Under Thomas's guidance, we spent the 1960s developing high-intensity irradiation treatments to eradicate patients' cancer cells and establishing the importance of tissue matching for transplant outcome. To control and treat graft-versus-host disease, we developed drug combinations to suppress the immune system and produced antibodies against human lymphocytes — which once involved a 1.5-hour chase of an antibody-producing horse. Our total-body irradiation sources were set up in a Second World War underground bunker.
Work with patients began in 1969 at the USPHS hospital. Initial survival rates were low, and unexpected problems required going back and forth between bench and bedside — something that remained a hallmark of Thomas's work. By 1979, after performing a number of transplants, we were able to describe a phenomenon called graft-versus-tumour effects, in which donor lymphocytes help to eliminate residual malignant cells. There are patients who received transplants in 1971 still alive today.
Progress has been slow but steady. Early marrow donors were siblings. In 1979, the first patient with leukaemia was successfully treated with a transplant from an unrelated donor using new immunosuppressant drugs. This success sparked Thomas and others to set up international marrow-donor programmes.
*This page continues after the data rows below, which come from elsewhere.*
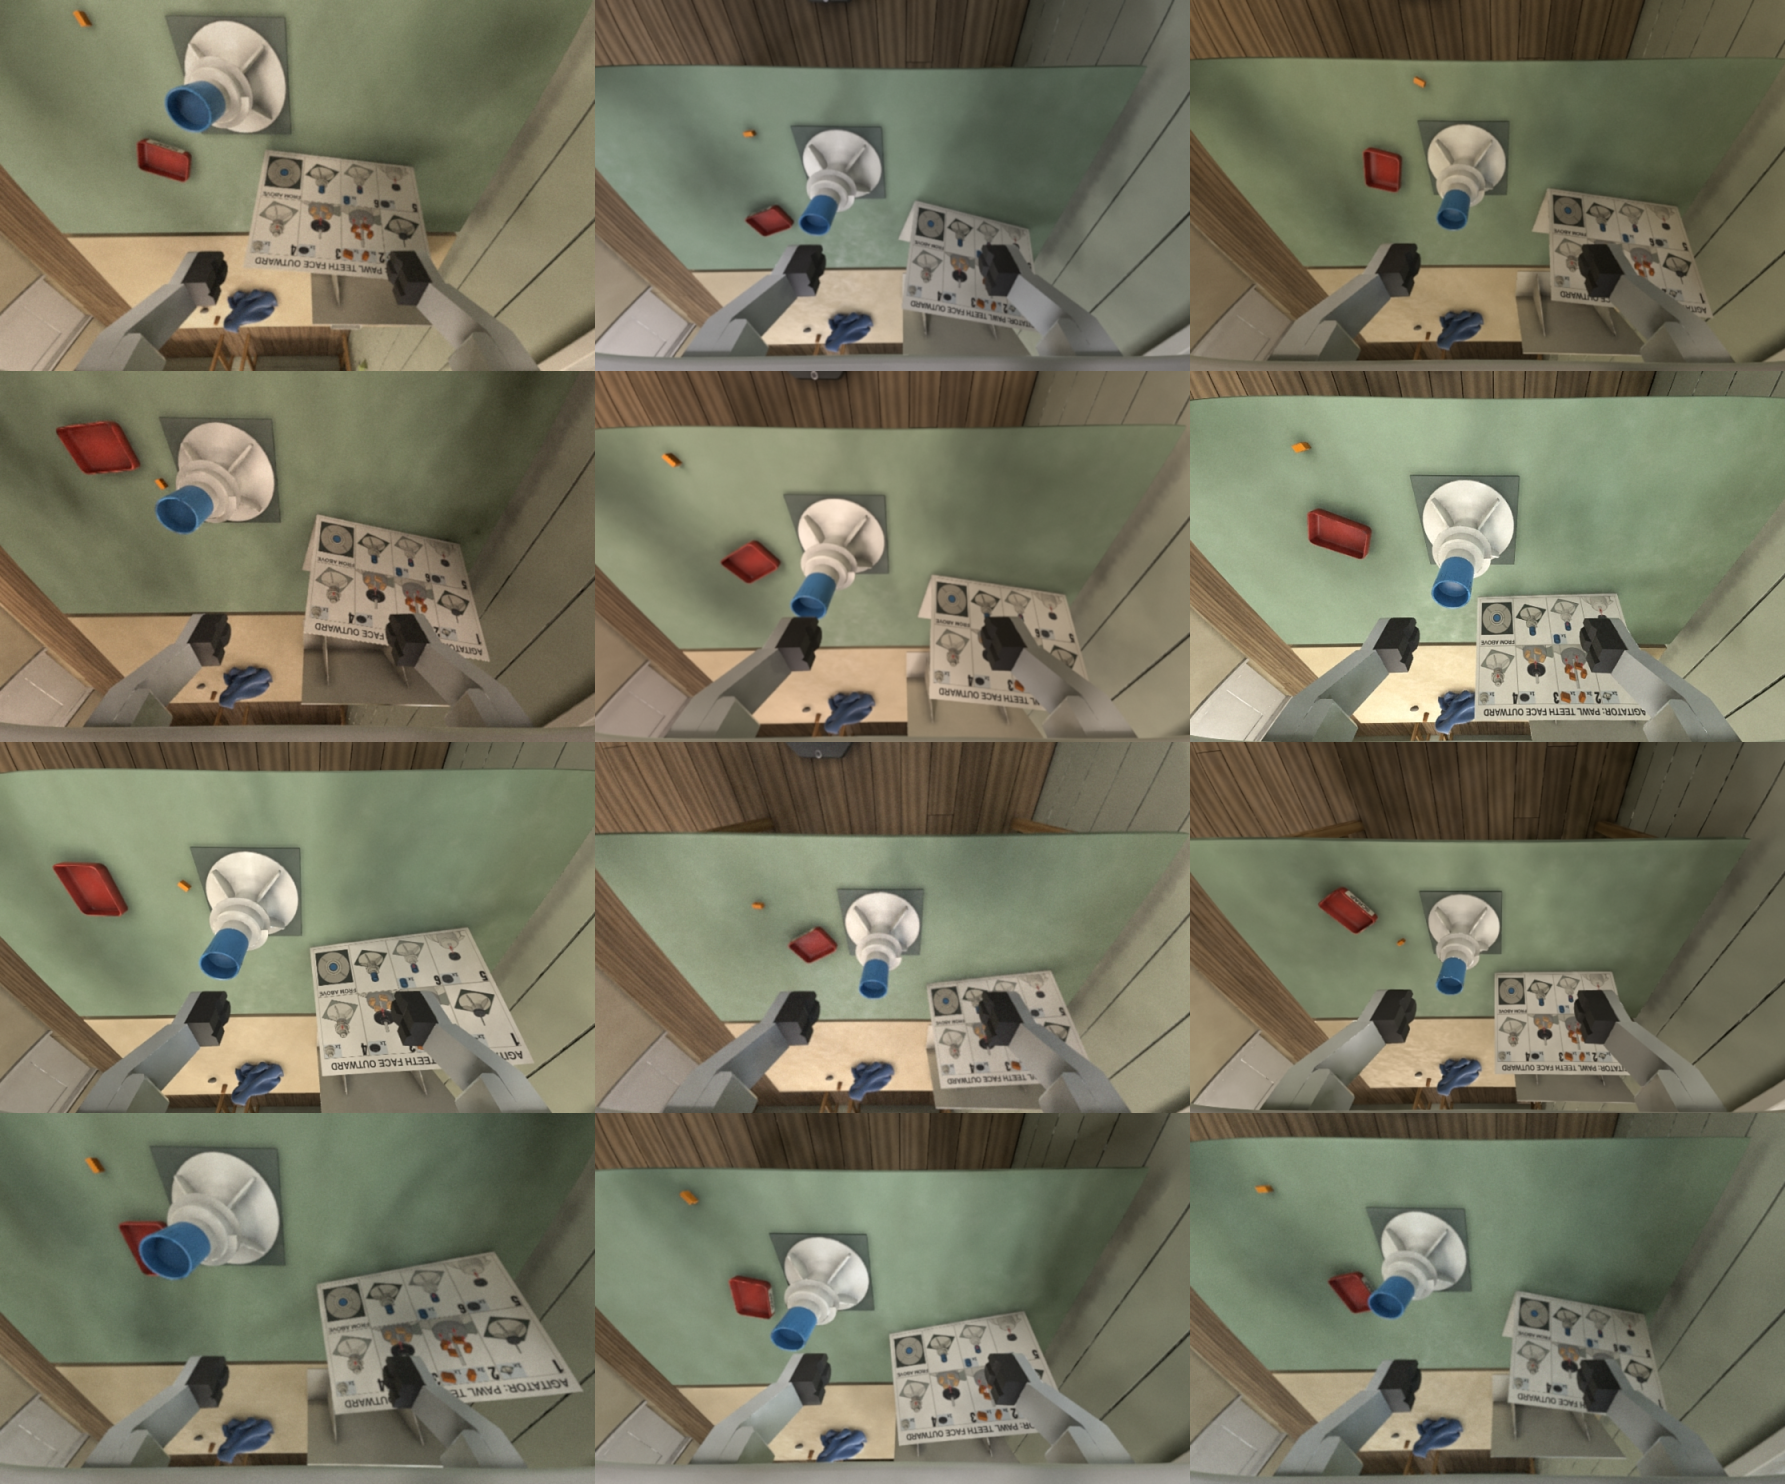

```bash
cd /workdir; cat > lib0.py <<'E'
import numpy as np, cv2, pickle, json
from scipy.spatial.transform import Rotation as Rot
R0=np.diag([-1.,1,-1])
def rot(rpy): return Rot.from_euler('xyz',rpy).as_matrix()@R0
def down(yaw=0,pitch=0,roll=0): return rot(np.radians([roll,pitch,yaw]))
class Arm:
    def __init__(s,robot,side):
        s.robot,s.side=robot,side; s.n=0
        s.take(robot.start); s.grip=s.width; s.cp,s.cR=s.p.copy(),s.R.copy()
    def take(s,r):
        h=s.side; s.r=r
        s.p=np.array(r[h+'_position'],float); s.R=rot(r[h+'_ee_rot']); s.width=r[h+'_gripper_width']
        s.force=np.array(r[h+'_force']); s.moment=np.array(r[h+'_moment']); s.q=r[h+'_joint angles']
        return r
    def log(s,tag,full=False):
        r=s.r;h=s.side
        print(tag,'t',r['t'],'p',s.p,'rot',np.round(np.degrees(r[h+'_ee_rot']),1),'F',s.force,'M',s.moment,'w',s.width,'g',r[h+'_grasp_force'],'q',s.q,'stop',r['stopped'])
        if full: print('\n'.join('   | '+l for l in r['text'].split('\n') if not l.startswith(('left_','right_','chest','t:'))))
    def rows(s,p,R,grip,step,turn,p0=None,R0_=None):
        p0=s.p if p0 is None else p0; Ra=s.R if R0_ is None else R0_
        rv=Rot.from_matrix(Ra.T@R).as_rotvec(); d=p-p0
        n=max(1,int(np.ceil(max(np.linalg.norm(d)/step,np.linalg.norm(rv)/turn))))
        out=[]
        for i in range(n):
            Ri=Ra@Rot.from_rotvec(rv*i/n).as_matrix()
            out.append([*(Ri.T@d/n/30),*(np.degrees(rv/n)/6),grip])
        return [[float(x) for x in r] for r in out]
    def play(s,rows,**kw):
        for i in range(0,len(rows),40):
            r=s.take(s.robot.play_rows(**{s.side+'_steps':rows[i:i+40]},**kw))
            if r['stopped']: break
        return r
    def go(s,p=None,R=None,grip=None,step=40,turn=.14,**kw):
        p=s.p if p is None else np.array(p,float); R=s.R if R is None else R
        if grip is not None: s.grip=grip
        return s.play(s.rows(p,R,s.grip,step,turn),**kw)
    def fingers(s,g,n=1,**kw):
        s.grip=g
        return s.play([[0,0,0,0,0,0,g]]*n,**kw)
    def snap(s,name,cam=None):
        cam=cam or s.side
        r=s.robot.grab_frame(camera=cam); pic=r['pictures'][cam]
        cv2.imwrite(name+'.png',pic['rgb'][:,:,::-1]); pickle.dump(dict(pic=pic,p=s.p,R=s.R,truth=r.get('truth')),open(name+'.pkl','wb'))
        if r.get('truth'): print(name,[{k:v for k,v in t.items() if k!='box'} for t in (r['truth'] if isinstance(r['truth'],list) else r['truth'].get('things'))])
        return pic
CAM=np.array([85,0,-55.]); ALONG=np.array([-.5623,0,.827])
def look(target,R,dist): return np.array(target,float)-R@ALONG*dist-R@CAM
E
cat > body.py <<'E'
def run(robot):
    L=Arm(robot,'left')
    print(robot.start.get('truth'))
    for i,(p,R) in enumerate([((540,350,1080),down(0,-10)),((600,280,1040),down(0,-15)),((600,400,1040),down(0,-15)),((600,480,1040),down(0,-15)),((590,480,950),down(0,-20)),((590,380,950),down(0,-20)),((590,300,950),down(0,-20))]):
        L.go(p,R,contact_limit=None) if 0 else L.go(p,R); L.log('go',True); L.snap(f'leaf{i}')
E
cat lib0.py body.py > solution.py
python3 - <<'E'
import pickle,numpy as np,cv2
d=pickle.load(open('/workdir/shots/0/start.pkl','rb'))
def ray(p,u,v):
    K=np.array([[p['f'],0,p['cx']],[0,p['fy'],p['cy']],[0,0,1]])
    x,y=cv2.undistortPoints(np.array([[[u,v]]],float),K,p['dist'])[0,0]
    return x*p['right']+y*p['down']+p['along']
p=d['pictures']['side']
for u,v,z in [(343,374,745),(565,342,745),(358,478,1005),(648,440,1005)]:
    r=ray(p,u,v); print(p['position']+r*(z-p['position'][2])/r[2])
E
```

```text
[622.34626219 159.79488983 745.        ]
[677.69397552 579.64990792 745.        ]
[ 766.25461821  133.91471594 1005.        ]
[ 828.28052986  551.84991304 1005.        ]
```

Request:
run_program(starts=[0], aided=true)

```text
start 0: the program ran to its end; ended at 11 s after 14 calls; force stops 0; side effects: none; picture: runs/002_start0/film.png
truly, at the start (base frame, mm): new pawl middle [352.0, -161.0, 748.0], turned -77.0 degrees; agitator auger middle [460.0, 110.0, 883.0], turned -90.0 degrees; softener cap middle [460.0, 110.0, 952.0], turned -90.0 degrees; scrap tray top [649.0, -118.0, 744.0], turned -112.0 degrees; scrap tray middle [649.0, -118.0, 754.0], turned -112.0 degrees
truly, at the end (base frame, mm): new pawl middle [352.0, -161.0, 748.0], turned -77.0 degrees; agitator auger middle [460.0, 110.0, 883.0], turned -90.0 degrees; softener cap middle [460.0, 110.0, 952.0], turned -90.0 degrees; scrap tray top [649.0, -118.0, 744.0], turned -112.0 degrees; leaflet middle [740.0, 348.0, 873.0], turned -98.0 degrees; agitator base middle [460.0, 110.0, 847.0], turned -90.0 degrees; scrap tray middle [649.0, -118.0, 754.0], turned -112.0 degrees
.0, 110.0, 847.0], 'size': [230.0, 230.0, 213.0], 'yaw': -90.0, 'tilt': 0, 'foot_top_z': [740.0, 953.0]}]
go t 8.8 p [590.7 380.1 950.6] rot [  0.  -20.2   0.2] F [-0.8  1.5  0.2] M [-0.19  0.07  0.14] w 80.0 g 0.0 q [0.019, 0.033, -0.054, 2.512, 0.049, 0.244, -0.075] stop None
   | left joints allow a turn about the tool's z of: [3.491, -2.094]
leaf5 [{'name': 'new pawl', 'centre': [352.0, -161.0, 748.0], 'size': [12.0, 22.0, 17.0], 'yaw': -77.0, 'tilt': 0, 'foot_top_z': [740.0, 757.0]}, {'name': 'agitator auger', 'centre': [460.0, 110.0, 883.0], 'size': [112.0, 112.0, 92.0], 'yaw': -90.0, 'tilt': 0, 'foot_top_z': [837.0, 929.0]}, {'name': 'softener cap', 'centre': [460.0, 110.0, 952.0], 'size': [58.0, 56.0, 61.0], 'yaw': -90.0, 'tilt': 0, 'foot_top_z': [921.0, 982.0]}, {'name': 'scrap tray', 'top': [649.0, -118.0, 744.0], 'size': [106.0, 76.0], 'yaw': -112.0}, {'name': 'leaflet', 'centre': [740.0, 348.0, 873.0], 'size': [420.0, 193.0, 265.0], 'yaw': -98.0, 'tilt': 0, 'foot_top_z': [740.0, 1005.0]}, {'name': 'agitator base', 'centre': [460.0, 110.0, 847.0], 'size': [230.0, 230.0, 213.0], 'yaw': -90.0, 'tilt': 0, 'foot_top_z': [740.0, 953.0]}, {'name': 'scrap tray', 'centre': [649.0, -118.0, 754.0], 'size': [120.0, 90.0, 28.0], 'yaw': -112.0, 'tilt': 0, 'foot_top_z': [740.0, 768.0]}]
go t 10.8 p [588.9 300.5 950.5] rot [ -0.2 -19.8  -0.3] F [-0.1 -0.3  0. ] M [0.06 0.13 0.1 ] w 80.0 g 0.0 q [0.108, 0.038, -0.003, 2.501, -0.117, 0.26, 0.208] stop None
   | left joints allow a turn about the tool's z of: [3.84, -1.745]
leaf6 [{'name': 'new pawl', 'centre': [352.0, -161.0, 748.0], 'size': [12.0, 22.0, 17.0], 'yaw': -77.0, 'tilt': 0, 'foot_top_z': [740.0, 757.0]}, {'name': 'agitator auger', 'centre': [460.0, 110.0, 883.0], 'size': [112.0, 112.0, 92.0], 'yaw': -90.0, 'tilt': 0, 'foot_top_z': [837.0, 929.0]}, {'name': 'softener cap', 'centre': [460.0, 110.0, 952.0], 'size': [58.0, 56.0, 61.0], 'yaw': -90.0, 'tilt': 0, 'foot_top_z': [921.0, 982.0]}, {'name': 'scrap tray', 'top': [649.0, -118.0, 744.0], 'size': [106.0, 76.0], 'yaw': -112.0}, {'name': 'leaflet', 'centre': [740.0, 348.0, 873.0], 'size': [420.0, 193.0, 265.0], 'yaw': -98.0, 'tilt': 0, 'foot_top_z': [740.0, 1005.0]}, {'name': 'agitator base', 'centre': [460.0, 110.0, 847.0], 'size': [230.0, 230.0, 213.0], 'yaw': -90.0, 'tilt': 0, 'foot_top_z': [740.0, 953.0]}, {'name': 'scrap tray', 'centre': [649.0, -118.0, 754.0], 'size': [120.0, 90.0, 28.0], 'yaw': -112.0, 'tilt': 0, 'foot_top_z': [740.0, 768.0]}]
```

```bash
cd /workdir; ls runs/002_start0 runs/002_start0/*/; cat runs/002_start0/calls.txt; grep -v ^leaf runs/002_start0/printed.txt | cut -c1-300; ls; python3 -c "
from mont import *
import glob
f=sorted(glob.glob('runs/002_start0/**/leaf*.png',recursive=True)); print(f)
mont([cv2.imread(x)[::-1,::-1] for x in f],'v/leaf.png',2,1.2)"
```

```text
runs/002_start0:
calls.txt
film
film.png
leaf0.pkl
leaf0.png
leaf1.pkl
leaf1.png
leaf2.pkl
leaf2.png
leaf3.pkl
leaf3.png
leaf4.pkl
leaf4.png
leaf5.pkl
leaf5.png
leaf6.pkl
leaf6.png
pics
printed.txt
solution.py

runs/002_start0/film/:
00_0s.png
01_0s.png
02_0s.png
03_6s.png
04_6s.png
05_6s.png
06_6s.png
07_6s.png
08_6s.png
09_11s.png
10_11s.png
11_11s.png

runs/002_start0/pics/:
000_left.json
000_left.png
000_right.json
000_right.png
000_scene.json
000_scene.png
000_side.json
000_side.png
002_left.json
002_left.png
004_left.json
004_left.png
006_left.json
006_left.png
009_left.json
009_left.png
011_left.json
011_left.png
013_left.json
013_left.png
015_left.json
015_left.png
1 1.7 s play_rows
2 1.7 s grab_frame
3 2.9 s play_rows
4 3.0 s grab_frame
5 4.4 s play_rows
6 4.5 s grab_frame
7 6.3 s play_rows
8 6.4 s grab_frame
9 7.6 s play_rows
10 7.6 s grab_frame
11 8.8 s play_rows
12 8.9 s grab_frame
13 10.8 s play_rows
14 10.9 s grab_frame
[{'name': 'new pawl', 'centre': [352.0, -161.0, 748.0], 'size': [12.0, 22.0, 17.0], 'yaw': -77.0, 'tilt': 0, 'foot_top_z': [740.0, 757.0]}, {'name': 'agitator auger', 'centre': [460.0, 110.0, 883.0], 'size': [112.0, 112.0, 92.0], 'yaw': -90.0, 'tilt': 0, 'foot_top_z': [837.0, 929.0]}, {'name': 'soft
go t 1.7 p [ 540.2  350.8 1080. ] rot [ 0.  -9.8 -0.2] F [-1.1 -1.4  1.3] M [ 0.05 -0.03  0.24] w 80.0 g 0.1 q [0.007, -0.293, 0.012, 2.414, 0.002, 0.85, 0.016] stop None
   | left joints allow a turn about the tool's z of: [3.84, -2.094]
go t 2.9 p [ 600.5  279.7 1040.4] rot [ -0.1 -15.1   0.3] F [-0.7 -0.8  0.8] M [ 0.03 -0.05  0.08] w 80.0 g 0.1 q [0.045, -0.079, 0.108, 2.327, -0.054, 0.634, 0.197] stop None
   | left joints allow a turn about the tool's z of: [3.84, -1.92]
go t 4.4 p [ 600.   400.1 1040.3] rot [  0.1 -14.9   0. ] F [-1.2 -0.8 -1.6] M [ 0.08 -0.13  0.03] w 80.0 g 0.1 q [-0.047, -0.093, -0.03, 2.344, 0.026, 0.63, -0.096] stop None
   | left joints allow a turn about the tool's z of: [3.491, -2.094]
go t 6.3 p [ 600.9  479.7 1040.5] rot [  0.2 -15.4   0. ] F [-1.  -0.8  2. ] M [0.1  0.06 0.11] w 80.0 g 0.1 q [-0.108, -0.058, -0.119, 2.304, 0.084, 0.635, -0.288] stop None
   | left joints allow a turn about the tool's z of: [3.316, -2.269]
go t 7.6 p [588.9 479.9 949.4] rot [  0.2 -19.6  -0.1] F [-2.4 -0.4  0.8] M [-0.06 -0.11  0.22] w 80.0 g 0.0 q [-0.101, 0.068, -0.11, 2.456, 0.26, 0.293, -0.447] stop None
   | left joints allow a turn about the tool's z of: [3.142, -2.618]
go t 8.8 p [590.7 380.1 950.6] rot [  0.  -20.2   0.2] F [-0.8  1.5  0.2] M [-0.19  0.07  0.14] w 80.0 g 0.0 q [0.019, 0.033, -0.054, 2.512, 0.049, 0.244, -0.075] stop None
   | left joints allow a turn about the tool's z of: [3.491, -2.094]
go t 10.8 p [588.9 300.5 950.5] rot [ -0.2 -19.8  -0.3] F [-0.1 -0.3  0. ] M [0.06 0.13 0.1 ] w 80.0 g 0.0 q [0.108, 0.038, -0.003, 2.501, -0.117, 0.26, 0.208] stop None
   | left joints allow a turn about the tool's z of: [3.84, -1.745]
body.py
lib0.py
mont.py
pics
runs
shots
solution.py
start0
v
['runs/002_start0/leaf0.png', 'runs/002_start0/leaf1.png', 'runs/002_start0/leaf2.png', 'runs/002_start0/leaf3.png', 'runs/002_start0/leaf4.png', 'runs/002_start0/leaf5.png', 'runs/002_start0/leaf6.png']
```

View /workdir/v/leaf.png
Transplant outcomes have improved, with survival rates for some diseases, such as aplastic anaemia, close to 95%.
In 1972, the US government closed the USPHS hospital. This prompted the founding of the private Fred Hutchinson Cancer Research Center (the Hutch), with close ties to the University of Washington's medical school. Thomas headed the medical oncology divisions at both.
Over the years, Thomas's team trained hundreds of young investigators. As one of them put it: “Virtually every major transplant centre in the world got its start by sending someone to train under Don Thomas.” Owing to his influence, the Hutch's clinical focus has always been the patient, and its approach, one of teamwork. After retiring in 1989, Thomas continued writing manuscripts, lecturing and serving as an ambassador for the place.
Besides science, Don and Dottie had a passion for fishing and hunting, the fruits of which they shared at intimate dinners with colleagues and friends at their modest home. Reserved, hardworking and uncompromising, Thomas generously attributed much of his success to colleagues, nurses, support staff, patients and their families.